Конни закрыла лицо руками. Как же она запуталась! Все вокруг знакомы с правилами игры, у каждого – своя роль, а она чувствует себя щепкой, которую швыряет волна по прихоти и тайной воле других.
– Лоуренс, – прошептала она, – помоги мне.
Она огляделась. На полках рядами стояли книги, стояли и смотрели на нее жестко, холодно и бездушно, в почти одинаковых переплетах, по которым никак не скажешь, что на их страницах. Отличная метафора о жизни, которую она вынуждена вести.
За обедом Софи – Конни в последние дни мало ее видела – показалась ей вялой и бледной. Поковырялась в еде, поднялась и, извинившись, ушла к себе.
Через два часа, когда она так и не вышла из спальни, Конни постучалась в ее дверь. Софи лежала на кровати, лицо серое, на лбу холодный компресс.
– Дорогая моя, тебе что, нехорошо? – Конни, присев на кровать, взяла ее за руку. – Я могу чем-то помочь?
– Нет, я не больна. По крайней мере физически… – Софи вздохнула и с силой улыбнулась. – Спасибо, что зашла, Констанс. Мы что-то редко с тобой видимся… Мне тебя не хватает.
– Так вот, я уже здесь.
– Ох, Констанс, – Софи закусила губу. – Фредерик сказал, что скоро уедет. В Германию. Как я это переживу? – Ее незрячие глаза заблестели от слез.
– Переживешь, потому что должна пережить, – Конни сжала ее ладонь. – Так же, как я живу без Лоуренса, хотя это очень трудно.
– Да. Я знаю, ты скажешь, что я наивная и не понимаю, что такое любовь. Что я забуду Фредерика, потому что у нас нет будущего. Но я взрослая женщина и знаю, что в моем сердце.
– Я просто пытаюсь тебя уберечь, Софи. Я понимаю, как тебе трудно.
– Констанс, я знаю, что мы с Фредериком будем вместе. Я знаю это здесь, – она приложила руку к сердцу. – Фредерик говорит, он найдет способ, и я ему верю.
Конни вздохнула. На фоне всех трагедий четырех военных лет, когда миллионы людей погибли либо потеряли своих близких, любовные страдания Софи могли бы выглядеть пустяком. Но для самой Софи они были самым главным на свете просто потому, что это была ее жизнь.

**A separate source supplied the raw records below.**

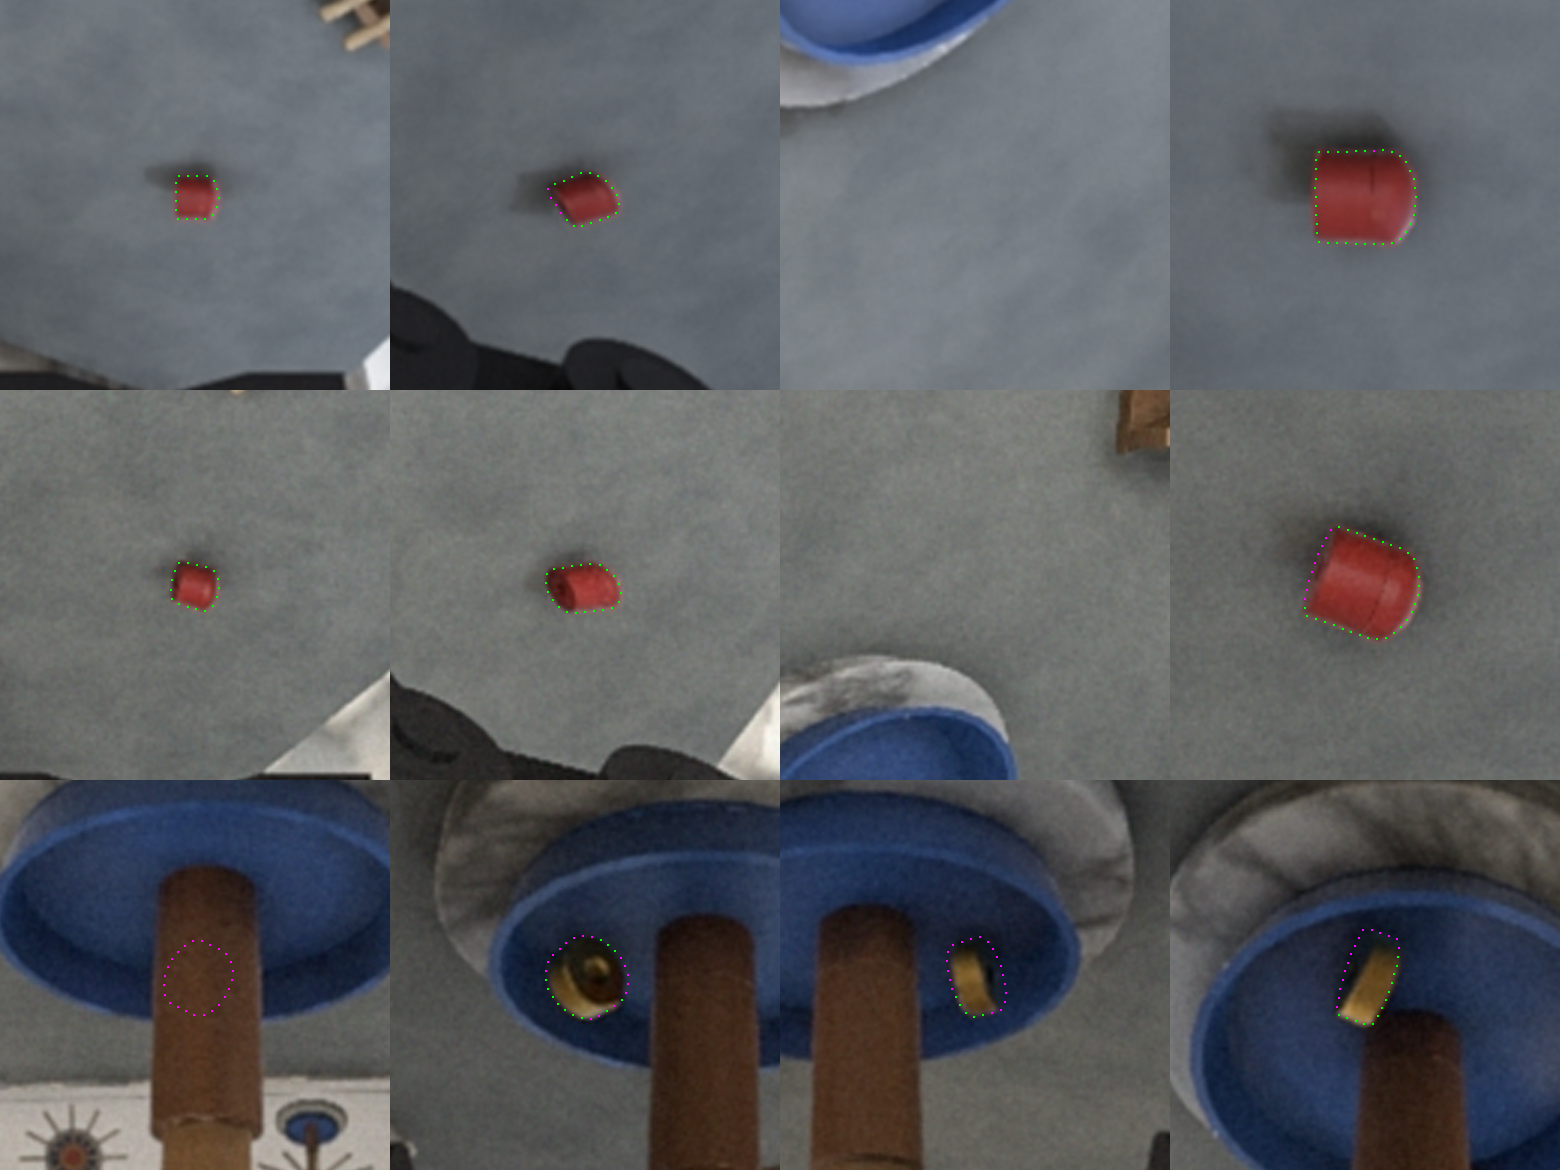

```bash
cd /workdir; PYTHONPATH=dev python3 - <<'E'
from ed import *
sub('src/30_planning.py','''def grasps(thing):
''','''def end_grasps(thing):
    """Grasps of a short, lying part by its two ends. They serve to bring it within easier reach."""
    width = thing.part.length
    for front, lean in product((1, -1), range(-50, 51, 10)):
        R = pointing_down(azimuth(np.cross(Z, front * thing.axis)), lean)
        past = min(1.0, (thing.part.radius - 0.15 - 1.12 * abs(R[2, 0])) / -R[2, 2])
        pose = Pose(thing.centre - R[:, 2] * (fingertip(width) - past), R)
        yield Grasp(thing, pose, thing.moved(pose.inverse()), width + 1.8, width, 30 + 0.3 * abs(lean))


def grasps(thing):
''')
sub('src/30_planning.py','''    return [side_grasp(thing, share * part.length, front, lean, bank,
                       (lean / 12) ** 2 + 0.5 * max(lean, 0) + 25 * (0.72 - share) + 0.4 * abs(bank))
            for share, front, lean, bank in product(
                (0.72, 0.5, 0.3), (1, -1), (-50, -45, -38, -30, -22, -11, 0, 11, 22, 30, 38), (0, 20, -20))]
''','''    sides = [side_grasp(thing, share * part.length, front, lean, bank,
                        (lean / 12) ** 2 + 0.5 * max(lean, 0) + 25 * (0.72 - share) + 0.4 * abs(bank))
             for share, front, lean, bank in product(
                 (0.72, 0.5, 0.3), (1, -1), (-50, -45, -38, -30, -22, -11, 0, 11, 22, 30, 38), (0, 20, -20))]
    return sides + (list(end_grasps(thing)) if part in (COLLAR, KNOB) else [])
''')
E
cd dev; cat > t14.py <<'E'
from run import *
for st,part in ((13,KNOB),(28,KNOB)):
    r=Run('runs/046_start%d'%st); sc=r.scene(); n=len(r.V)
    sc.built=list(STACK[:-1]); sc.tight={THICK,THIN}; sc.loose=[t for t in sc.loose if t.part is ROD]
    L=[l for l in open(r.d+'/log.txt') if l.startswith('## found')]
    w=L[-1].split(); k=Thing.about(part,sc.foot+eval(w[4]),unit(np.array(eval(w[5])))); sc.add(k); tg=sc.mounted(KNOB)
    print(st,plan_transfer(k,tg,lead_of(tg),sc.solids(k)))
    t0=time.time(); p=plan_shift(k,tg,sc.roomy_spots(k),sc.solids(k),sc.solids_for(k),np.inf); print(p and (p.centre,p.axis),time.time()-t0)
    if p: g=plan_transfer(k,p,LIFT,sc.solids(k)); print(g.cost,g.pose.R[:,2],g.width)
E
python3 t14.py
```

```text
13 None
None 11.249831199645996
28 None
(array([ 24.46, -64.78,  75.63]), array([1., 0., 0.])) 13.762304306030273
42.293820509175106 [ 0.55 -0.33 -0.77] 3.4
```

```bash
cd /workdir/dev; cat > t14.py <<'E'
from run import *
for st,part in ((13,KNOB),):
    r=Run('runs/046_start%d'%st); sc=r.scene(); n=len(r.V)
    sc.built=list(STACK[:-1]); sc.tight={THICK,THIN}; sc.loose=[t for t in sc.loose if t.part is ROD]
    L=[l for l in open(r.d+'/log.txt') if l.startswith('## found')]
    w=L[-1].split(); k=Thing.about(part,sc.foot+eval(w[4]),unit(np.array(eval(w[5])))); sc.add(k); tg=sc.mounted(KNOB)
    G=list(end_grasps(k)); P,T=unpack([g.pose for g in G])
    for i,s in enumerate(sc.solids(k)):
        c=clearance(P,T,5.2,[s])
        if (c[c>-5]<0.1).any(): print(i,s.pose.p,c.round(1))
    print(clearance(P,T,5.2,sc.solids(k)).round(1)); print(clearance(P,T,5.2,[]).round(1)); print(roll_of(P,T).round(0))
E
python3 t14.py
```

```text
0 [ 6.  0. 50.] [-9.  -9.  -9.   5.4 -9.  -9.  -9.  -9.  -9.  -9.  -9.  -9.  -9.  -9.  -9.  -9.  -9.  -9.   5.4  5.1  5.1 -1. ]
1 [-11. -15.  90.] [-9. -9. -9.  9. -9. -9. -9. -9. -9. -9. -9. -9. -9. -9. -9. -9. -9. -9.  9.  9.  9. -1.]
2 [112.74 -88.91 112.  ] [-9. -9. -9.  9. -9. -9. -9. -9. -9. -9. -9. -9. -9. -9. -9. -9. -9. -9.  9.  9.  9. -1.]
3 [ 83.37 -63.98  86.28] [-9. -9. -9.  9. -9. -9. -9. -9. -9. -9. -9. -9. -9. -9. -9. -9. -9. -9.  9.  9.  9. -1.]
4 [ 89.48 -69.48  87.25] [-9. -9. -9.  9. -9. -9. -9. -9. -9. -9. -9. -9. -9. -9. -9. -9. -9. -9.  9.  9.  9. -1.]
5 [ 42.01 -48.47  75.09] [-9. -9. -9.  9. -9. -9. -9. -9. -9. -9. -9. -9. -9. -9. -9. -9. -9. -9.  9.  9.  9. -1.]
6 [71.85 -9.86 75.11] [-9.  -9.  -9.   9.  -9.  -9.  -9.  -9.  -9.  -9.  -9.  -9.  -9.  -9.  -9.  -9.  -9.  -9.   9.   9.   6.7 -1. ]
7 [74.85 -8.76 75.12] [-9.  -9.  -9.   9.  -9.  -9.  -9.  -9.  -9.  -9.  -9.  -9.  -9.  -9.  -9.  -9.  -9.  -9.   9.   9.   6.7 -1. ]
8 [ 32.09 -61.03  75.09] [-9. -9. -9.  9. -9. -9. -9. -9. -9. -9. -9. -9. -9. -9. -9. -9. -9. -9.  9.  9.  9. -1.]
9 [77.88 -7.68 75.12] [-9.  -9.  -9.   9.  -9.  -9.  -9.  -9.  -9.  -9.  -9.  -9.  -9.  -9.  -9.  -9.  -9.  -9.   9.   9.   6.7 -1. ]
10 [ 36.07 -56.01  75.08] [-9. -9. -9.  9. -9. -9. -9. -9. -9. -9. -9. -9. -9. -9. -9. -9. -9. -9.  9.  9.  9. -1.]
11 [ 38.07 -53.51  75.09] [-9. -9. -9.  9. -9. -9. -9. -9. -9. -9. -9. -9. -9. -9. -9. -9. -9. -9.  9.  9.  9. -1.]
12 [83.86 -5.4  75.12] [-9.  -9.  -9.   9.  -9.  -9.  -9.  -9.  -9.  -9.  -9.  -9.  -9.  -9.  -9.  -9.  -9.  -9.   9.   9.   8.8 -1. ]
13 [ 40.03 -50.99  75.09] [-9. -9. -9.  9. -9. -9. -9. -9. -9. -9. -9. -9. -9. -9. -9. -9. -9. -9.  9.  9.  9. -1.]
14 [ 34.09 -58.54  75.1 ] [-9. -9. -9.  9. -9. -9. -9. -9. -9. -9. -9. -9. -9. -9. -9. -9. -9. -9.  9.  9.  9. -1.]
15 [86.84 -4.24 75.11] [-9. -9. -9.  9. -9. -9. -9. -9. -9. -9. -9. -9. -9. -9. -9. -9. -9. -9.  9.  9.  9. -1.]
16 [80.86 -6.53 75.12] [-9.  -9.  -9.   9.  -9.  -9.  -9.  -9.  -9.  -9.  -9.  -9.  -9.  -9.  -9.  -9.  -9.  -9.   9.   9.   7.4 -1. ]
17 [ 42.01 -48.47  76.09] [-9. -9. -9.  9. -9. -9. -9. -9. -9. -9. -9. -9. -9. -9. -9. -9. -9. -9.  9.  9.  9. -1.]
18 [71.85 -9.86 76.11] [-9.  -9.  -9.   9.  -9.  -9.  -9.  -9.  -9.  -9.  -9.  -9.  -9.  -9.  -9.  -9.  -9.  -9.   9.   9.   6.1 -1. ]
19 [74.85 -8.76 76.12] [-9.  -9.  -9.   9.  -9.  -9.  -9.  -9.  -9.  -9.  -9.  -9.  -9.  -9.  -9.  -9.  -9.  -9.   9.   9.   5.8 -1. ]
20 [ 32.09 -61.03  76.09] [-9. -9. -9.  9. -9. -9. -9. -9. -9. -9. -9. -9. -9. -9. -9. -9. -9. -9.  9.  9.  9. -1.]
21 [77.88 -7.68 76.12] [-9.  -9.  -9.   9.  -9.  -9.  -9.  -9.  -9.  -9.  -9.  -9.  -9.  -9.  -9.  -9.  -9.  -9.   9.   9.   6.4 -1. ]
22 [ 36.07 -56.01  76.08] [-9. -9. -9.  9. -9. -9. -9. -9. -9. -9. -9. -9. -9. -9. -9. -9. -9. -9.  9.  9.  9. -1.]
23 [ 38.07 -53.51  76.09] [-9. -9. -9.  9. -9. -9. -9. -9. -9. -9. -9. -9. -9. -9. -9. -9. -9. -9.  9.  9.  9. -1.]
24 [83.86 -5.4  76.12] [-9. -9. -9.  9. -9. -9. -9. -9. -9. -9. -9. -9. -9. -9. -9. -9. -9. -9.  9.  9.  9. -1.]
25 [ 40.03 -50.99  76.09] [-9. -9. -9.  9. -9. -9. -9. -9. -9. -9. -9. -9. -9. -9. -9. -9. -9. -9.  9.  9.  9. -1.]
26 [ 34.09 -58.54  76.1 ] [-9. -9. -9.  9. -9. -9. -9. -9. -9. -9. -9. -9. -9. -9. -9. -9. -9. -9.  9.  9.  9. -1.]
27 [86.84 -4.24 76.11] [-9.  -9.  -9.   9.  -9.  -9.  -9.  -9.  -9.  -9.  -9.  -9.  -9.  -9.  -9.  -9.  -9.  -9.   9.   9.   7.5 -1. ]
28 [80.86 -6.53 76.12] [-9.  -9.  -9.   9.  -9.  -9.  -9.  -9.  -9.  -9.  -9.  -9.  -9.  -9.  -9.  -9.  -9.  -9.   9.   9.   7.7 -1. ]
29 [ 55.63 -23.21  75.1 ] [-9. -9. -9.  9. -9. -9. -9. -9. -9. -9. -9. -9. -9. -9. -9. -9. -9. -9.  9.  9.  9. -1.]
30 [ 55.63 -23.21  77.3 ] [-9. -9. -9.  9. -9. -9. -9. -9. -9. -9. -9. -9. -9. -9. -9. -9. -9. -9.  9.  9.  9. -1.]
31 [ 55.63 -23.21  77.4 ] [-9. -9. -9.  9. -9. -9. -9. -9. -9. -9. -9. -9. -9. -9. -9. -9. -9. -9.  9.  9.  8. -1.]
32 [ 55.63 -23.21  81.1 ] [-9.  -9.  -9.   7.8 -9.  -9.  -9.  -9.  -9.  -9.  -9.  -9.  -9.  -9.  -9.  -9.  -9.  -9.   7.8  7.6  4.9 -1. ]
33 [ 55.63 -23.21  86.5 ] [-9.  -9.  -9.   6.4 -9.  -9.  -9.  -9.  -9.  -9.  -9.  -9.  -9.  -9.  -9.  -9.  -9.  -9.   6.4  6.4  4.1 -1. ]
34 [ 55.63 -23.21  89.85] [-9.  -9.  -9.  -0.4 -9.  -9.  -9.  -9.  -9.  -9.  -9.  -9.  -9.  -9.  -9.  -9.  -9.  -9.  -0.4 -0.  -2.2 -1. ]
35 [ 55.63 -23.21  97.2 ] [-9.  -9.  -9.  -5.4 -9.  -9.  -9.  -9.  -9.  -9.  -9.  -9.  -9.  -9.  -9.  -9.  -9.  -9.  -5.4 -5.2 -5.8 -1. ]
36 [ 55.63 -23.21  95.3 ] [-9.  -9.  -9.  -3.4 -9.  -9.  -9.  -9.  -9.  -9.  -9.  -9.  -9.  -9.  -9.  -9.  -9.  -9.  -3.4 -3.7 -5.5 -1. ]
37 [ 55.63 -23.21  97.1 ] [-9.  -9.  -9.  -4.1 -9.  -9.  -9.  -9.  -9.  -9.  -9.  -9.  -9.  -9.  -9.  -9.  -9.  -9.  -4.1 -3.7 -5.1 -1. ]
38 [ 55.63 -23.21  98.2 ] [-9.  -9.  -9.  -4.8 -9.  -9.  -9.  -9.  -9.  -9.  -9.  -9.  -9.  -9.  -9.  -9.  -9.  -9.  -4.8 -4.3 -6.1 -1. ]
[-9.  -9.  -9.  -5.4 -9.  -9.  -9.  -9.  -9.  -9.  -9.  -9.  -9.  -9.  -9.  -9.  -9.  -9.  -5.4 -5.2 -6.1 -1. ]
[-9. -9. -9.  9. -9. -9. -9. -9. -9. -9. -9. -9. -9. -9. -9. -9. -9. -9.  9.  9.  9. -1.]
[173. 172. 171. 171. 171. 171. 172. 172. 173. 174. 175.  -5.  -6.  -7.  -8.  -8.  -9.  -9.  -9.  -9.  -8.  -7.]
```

– Что ж, раз Фредерик говорит, что найдет способ, значит, найдет, – мягко сказала Конни, сочтя, что главное – это утешить. Ведь если Фредерик скоро уедет, возможно, ситуация разрешится сама собой.
Несколько следующих недель прошли беспокойно. Начались ночные налеты – сирены противовоздушной обороны врывались в сон, и парижане в поисках безопасности снова перебрались в подвалы. Рассказывали о воздушных атаках на заводы «Пежо» и «Мишлен», расположенные в промышленных пригородах столицы. Дома, в Англии, прочтя подобные новости в «Таймс», Конни отозвалась бы на них с радостью, но здесь газетные статьи были полны цифр, говоривших о том, сколько погибло невинных французов, работников этих заводов.
По-прежнему совершая ежедневную прогулку до садов Тюильри, она чувствовала, как слабеет пульс города, как понемногу люди теряют веру в то, что война когда-нибудь завершится. Давно обещанная высадка союзников так и не осуществилась, и Конни начала сомневаться, осуществится ли.
Усевшись на скамью, на которой она обычно сидела, Конни заметила, что к ней приближается Винишия. Они обменялись словами, подобающими при встрече, и Винишия присела рядом. Наряженная в свой костюм состоятельной дамы, на сей раз она не потрудилась накраситься, и с лицом, обтянутым бледной до прозрачности кожей, выглядела истощенной.